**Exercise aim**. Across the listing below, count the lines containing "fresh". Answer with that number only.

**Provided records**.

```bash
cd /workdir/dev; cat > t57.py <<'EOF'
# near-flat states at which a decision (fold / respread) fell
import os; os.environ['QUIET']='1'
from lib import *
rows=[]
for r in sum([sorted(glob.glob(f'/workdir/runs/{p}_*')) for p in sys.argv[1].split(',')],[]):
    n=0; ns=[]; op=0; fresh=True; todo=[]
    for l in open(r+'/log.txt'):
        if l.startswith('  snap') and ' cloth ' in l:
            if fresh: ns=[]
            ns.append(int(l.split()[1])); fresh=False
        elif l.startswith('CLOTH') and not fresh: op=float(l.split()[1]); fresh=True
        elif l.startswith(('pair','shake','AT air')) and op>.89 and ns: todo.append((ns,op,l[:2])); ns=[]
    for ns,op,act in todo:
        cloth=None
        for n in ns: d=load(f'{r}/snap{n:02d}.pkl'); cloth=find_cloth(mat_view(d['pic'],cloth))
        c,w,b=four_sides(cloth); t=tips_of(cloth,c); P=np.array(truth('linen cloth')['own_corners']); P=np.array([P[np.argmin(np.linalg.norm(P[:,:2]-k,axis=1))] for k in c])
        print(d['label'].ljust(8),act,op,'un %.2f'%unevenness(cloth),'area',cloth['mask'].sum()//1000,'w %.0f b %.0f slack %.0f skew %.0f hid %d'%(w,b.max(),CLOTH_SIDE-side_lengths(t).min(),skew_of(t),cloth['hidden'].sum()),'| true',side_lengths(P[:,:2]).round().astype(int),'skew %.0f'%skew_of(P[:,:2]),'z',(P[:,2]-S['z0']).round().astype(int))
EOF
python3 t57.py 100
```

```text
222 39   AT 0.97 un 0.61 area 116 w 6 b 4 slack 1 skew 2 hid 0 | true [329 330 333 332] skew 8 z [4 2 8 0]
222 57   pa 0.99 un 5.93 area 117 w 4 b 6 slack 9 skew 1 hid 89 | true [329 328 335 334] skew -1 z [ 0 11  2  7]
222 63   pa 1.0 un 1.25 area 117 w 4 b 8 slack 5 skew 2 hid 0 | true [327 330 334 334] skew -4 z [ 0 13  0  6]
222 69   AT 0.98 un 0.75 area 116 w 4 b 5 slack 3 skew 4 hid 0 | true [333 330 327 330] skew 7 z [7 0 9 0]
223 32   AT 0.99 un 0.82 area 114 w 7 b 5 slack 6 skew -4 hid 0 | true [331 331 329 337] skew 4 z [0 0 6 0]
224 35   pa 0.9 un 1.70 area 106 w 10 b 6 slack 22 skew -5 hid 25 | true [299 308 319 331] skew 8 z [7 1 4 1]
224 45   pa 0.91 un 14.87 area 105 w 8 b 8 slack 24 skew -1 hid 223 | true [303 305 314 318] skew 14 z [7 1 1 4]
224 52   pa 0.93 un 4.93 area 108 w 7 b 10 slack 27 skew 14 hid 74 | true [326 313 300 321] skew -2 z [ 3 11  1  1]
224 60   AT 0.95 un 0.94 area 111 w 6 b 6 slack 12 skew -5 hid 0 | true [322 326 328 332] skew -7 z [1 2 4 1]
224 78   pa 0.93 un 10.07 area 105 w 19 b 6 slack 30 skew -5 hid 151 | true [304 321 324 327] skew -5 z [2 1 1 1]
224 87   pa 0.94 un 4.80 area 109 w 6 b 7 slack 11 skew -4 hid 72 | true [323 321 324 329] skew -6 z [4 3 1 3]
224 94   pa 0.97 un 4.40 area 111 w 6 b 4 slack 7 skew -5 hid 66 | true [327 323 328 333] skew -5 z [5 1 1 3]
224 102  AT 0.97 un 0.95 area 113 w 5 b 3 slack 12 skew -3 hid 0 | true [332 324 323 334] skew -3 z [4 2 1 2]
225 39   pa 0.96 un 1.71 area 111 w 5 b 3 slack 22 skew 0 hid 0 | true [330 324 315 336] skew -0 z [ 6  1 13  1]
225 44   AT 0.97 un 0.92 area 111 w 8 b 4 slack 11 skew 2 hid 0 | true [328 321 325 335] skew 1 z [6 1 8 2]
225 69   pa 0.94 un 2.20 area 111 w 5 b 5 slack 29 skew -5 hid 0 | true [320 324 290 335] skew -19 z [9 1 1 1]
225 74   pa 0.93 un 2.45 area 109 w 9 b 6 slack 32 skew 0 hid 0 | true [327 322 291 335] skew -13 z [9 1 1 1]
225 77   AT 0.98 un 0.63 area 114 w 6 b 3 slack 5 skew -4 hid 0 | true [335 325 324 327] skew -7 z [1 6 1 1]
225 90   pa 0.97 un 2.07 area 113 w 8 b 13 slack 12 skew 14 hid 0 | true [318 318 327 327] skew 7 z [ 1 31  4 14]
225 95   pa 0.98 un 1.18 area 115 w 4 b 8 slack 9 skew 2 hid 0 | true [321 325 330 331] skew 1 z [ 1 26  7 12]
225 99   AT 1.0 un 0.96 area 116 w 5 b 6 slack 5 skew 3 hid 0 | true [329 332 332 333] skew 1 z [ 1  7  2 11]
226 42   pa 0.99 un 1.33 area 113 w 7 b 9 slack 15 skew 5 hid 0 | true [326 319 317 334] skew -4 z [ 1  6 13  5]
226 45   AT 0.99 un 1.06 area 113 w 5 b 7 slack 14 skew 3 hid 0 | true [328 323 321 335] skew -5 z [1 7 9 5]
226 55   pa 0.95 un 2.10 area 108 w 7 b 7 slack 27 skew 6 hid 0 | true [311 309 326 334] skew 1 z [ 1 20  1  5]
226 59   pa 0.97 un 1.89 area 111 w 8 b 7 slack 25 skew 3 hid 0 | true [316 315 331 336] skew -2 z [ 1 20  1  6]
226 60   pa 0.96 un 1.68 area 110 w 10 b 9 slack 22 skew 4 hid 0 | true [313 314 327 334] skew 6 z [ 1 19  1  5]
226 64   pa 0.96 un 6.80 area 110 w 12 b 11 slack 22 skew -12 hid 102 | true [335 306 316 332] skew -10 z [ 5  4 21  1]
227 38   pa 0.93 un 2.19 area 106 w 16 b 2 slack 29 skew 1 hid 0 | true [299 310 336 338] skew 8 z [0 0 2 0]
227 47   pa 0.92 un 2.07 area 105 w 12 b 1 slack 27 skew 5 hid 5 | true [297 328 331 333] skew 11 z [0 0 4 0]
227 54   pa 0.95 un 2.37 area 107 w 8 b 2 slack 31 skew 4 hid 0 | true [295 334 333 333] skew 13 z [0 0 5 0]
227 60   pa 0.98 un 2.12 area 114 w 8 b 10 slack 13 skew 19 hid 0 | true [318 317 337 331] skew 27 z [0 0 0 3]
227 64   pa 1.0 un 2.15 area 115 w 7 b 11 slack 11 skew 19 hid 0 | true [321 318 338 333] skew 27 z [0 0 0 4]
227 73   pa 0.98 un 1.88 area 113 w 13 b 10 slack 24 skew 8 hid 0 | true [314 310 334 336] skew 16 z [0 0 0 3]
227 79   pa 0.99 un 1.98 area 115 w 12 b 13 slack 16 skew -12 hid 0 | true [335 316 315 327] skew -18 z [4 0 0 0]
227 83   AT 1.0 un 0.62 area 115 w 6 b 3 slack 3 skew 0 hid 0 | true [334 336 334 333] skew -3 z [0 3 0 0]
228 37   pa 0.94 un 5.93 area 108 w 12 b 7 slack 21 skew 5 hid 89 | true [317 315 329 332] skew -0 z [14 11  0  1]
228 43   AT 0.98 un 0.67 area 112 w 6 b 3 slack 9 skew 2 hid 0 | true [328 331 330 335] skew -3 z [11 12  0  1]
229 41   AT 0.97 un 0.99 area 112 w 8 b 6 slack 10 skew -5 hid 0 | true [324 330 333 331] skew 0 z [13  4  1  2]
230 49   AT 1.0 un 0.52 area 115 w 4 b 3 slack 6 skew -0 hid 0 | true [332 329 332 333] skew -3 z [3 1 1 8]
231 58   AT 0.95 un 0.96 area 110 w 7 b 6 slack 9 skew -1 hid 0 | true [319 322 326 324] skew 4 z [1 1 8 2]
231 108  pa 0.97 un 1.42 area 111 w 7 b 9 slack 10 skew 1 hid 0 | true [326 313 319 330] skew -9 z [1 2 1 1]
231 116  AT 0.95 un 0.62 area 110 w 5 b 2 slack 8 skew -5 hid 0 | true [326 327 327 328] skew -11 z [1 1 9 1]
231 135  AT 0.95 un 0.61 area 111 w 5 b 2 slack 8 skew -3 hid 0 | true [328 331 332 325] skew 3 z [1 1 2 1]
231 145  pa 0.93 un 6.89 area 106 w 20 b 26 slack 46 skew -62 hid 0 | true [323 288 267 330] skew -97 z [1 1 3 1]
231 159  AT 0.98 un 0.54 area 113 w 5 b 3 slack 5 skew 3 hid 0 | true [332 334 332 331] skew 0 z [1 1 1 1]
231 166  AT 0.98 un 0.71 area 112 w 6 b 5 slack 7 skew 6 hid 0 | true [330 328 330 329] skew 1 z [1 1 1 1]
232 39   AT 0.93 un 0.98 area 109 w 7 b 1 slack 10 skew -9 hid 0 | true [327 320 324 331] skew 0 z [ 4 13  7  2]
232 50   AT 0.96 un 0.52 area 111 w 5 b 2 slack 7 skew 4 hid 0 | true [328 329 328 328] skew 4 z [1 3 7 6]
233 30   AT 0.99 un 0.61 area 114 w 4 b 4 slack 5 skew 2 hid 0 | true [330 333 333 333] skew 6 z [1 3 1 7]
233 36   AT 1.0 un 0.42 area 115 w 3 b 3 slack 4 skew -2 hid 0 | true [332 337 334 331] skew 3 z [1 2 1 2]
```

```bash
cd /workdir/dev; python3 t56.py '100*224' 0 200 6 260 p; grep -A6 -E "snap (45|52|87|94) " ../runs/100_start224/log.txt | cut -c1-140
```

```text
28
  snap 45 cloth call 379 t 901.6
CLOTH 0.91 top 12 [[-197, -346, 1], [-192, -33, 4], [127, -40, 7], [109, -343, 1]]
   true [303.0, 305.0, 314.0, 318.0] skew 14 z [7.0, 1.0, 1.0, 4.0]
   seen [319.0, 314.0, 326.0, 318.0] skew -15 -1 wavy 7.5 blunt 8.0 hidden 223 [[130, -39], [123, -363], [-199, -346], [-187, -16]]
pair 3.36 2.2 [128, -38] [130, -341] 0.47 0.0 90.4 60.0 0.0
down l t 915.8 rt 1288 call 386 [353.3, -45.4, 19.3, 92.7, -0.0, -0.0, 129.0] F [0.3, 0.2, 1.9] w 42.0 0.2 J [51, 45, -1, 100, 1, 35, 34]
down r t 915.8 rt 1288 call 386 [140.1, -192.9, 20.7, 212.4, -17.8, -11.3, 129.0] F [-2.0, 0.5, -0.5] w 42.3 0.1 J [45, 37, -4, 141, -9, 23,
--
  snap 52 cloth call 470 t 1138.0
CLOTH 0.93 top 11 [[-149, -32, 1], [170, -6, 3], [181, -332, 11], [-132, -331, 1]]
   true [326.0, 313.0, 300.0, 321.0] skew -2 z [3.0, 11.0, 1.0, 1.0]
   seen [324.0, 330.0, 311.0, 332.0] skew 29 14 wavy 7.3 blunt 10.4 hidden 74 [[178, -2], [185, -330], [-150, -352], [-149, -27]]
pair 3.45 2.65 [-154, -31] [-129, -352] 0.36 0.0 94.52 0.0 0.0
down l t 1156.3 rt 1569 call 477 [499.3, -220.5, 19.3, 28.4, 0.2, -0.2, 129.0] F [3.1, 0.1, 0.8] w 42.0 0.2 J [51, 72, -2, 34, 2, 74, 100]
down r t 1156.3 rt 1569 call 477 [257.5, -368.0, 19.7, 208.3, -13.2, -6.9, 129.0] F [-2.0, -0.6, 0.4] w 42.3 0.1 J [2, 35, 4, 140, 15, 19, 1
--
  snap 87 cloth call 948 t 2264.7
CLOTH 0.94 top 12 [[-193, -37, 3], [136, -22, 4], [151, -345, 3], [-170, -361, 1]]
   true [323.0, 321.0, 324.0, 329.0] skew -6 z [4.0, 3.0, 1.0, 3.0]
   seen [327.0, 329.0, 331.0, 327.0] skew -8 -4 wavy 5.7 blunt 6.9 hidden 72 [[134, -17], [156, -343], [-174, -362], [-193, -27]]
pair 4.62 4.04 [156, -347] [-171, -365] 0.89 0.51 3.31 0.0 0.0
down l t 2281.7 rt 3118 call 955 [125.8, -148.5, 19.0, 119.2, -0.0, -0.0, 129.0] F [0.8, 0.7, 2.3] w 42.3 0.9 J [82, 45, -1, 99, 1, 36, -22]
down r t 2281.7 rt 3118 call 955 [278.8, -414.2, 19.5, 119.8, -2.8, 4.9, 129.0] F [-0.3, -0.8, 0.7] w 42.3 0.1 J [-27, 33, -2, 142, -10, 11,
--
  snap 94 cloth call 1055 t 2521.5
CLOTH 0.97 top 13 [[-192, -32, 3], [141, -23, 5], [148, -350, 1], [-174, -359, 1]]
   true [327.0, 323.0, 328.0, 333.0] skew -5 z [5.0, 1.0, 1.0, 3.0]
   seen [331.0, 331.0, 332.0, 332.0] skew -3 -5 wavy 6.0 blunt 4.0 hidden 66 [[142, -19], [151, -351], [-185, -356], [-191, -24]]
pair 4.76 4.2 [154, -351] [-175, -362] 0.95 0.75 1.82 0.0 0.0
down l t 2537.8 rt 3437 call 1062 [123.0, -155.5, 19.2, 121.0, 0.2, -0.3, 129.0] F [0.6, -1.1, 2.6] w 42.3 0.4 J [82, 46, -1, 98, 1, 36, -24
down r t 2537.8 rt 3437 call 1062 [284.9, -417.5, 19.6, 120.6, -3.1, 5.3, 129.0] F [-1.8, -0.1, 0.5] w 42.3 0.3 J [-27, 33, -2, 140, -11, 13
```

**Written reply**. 4